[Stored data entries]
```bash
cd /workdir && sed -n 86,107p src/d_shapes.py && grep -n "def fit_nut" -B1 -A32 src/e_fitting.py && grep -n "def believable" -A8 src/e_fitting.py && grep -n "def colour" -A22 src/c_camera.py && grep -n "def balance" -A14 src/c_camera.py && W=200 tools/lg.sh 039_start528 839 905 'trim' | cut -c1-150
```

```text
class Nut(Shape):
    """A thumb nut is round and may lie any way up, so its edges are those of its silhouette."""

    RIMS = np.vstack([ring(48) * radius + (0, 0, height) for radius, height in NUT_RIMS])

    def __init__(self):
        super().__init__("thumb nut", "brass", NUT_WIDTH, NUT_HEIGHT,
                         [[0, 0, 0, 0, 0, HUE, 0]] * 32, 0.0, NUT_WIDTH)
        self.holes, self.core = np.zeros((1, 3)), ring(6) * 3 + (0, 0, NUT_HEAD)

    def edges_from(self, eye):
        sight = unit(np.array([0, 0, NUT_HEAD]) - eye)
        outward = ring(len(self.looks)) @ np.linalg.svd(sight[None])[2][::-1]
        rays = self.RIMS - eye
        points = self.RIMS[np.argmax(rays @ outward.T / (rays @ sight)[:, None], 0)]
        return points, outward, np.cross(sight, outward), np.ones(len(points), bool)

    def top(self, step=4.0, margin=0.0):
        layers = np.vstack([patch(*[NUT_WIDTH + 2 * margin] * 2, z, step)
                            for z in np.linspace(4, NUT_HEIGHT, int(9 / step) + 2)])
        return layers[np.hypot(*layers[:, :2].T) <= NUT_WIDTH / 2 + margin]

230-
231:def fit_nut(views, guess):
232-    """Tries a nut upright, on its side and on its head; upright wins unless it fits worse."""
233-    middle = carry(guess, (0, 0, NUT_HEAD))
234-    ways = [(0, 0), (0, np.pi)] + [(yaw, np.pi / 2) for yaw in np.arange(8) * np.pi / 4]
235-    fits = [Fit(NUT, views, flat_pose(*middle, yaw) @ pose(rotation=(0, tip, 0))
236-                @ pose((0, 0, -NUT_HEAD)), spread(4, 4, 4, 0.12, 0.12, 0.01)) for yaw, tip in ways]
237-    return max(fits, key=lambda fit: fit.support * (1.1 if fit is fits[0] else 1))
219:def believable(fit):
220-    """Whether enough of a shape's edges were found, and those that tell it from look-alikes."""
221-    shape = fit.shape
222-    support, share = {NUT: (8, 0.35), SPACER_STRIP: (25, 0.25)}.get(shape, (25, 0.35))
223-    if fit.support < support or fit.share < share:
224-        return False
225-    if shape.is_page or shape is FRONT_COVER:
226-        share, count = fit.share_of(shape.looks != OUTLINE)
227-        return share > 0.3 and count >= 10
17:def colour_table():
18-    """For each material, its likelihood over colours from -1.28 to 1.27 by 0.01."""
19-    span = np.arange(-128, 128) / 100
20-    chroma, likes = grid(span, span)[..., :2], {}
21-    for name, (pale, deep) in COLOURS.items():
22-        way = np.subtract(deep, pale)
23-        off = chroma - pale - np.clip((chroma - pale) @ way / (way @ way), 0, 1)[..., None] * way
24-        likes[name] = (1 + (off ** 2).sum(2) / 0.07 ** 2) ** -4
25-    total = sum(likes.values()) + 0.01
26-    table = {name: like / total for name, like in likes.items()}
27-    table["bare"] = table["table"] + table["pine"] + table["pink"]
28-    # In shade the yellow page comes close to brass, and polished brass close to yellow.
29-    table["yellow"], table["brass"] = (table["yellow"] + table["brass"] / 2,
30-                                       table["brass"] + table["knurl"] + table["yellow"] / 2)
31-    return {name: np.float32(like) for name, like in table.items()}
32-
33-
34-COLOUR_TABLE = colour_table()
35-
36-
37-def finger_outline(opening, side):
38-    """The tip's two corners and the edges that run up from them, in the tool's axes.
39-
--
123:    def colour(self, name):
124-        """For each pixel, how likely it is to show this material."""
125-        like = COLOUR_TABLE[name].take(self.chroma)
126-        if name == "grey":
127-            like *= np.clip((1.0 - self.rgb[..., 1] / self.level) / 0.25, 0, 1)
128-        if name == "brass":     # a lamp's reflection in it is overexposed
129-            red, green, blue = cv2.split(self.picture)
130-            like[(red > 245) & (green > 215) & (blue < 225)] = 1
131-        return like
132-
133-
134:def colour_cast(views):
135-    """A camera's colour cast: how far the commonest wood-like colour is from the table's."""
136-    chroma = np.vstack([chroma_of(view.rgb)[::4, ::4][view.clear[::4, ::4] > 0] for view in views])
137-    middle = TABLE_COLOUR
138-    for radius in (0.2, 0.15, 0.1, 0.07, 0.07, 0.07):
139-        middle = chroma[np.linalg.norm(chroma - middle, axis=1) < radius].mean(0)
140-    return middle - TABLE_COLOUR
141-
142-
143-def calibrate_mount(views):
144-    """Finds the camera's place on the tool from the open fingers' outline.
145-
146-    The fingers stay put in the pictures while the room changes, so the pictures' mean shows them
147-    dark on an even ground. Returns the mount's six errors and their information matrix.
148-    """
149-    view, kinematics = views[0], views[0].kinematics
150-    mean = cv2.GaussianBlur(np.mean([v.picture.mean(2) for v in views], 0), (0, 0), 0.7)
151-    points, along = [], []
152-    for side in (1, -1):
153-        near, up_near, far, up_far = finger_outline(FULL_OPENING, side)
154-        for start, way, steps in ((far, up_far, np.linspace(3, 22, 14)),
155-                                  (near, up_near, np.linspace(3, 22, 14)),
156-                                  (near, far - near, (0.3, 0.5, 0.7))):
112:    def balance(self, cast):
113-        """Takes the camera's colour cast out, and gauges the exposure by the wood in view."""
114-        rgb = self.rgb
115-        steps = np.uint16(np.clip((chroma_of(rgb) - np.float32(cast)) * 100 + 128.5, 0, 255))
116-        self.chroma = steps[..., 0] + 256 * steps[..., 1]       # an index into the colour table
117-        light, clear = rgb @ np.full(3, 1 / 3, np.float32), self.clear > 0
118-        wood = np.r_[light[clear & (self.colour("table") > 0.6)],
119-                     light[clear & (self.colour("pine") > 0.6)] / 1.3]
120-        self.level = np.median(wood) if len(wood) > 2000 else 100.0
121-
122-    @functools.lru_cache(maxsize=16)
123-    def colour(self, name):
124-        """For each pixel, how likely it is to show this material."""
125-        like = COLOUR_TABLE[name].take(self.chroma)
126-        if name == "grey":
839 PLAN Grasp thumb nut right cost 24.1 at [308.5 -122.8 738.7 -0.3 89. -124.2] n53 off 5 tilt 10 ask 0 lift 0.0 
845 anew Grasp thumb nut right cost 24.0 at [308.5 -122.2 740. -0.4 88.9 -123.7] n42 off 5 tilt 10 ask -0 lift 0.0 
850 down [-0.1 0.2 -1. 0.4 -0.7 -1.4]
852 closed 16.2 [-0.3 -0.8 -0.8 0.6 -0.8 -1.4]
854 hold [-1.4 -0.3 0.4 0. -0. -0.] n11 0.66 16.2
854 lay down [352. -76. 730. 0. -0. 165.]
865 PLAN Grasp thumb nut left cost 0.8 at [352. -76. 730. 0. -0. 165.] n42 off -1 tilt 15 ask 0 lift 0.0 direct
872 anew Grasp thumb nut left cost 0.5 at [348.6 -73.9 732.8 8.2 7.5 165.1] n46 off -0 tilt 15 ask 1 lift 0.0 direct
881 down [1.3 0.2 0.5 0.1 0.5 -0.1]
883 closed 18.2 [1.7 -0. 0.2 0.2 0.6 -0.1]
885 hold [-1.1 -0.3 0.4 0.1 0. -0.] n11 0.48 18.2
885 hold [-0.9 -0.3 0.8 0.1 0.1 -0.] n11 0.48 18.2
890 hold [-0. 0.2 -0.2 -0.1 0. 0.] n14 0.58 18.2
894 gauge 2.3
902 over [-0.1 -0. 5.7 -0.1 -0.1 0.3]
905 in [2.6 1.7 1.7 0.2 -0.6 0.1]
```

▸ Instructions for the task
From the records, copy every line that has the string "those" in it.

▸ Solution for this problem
    """A thumb nut is round and may lie any way up, so its edges are those of its silhouette."""
220-    """Whether enough of a shape's edges were found, and those that tell it from look-alikes."""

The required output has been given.